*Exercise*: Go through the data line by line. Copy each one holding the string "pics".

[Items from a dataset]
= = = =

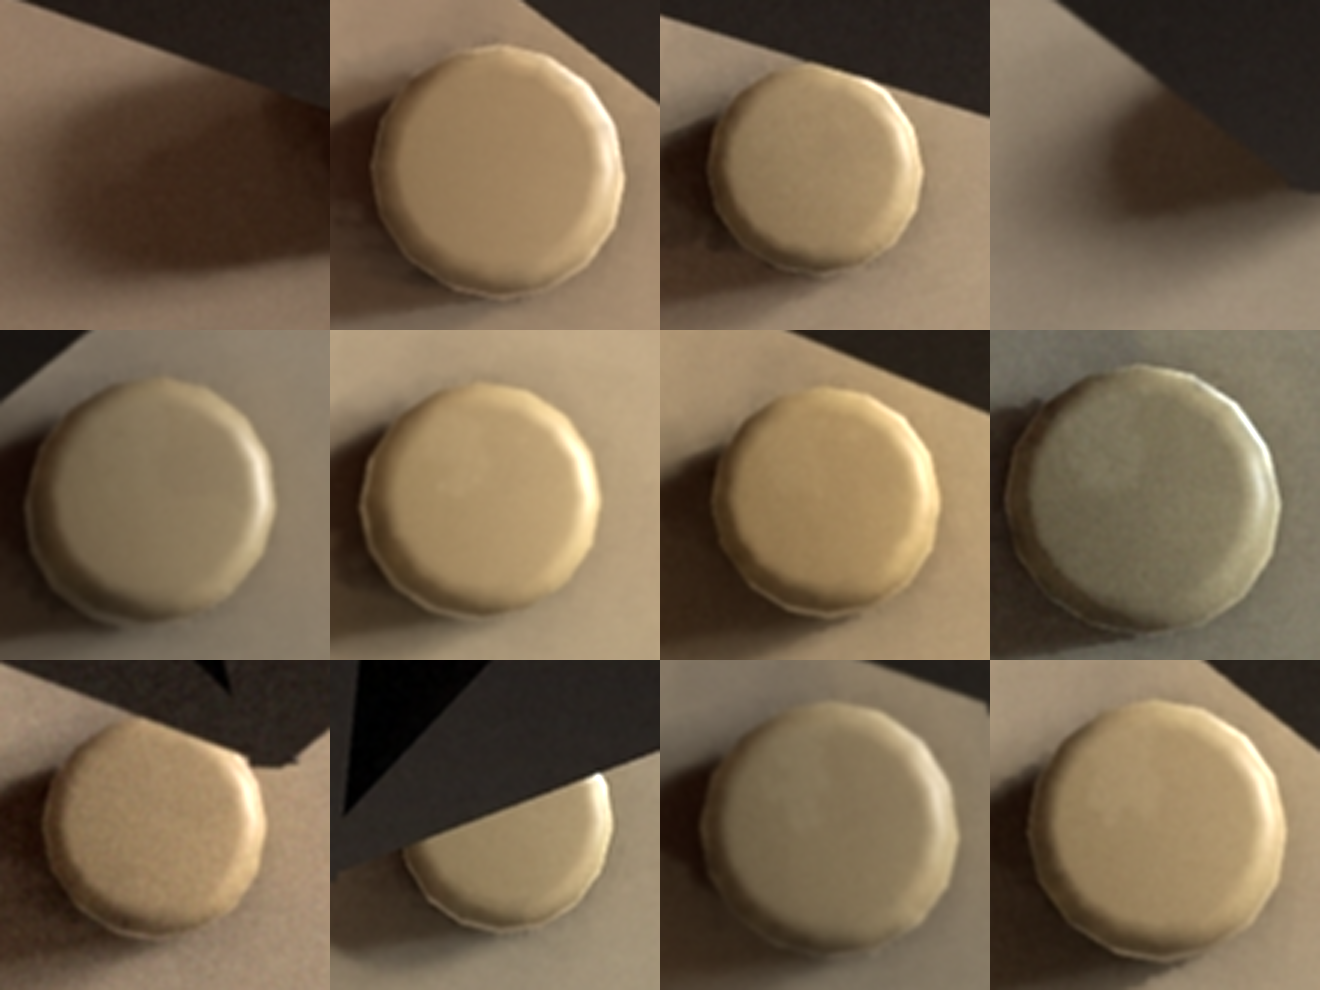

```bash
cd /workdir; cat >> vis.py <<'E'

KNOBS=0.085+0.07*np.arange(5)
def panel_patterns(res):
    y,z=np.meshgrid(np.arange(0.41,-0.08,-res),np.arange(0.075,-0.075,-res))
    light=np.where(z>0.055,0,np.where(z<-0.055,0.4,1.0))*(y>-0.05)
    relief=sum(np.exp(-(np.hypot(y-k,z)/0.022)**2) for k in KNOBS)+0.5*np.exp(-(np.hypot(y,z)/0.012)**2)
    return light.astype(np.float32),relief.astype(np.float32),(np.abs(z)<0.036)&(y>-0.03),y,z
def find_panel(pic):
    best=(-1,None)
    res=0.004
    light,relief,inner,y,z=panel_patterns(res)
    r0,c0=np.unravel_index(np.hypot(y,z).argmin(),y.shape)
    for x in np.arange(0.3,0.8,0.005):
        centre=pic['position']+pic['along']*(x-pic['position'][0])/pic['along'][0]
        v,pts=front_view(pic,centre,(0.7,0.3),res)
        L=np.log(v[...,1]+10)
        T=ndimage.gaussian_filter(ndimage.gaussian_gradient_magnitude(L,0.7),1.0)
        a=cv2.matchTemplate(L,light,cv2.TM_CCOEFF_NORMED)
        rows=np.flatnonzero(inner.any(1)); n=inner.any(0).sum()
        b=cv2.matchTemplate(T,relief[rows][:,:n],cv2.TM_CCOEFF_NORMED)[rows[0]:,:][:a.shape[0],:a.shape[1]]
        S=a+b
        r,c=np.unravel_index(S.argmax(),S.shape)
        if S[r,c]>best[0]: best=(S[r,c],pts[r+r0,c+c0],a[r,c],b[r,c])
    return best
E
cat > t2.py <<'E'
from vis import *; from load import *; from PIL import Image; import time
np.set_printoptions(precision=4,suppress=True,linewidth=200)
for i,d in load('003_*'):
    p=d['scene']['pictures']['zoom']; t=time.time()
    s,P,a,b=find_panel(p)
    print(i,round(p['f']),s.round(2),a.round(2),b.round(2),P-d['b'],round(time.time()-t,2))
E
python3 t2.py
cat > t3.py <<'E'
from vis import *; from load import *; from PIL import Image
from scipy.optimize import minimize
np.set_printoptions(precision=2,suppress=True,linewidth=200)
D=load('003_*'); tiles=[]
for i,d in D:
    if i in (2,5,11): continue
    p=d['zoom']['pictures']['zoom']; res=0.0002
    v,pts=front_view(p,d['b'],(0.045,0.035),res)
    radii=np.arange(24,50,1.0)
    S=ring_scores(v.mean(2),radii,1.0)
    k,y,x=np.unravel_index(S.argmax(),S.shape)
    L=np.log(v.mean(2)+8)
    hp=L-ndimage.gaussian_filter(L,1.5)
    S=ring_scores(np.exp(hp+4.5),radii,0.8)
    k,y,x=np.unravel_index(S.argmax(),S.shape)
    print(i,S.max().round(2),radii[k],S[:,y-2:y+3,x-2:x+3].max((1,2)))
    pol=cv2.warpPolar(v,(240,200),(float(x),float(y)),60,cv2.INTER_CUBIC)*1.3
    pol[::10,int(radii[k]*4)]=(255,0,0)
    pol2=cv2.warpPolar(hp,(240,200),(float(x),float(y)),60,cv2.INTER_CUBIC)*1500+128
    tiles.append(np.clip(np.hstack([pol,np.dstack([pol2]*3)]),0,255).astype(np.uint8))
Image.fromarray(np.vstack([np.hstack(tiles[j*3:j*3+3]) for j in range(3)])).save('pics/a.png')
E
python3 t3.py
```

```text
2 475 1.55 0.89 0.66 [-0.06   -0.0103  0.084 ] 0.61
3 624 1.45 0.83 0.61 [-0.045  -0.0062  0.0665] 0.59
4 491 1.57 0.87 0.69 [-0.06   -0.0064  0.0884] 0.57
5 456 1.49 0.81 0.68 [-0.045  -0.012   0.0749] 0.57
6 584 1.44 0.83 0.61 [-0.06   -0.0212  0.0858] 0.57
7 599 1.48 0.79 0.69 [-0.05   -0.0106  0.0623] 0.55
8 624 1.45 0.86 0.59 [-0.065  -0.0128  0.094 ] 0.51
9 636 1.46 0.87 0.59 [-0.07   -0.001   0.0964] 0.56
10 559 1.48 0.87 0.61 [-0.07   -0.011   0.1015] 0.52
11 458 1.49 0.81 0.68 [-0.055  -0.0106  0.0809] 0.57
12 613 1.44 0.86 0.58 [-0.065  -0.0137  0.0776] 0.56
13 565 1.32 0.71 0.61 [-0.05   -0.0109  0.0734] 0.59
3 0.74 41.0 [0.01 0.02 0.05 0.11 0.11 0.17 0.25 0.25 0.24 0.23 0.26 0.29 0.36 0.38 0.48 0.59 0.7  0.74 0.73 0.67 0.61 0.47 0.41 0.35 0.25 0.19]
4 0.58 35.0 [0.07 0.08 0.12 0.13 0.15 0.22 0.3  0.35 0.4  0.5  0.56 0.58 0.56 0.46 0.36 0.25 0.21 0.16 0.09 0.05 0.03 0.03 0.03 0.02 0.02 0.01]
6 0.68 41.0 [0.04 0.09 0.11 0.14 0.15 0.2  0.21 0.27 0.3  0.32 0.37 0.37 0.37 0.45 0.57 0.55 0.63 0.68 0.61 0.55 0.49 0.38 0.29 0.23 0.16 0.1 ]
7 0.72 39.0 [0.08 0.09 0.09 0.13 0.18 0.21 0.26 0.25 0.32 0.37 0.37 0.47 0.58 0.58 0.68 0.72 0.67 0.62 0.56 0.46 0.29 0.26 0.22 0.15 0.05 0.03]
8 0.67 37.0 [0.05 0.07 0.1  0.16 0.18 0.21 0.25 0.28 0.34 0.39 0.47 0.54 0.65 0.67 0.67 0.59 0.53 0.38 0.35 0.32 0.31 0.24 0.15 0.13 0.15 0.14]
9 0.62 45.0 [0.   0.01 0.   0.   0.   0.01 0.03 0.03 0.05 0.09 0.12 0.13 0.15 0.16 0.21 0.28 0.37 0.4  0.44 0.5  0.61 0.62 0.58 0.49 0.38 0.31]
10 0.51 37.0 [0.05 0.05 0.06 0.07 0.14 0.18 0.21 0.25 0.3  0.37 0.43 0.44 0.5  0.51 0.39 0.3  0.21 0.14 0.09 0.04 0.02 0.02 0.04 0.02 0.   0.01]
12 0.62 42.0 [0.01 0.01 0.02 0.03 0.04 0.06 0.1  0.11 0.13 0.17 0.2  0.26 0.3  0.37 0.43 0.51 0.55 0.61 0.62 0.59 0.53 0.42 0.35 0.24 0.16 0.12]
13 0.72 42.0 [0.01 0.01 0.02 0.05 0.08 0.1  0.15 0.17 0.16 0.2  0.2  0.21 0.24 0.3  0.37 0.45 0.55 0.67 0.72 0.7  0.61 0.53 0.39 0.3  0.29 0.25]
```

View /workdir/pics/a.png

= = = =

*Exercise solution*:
Image.fromarray(np.vstack([np.hstack(tiles[j*3:j*3+3]) for j in range(3)])).save('pics/a.png')
View /workdir/pics/a.png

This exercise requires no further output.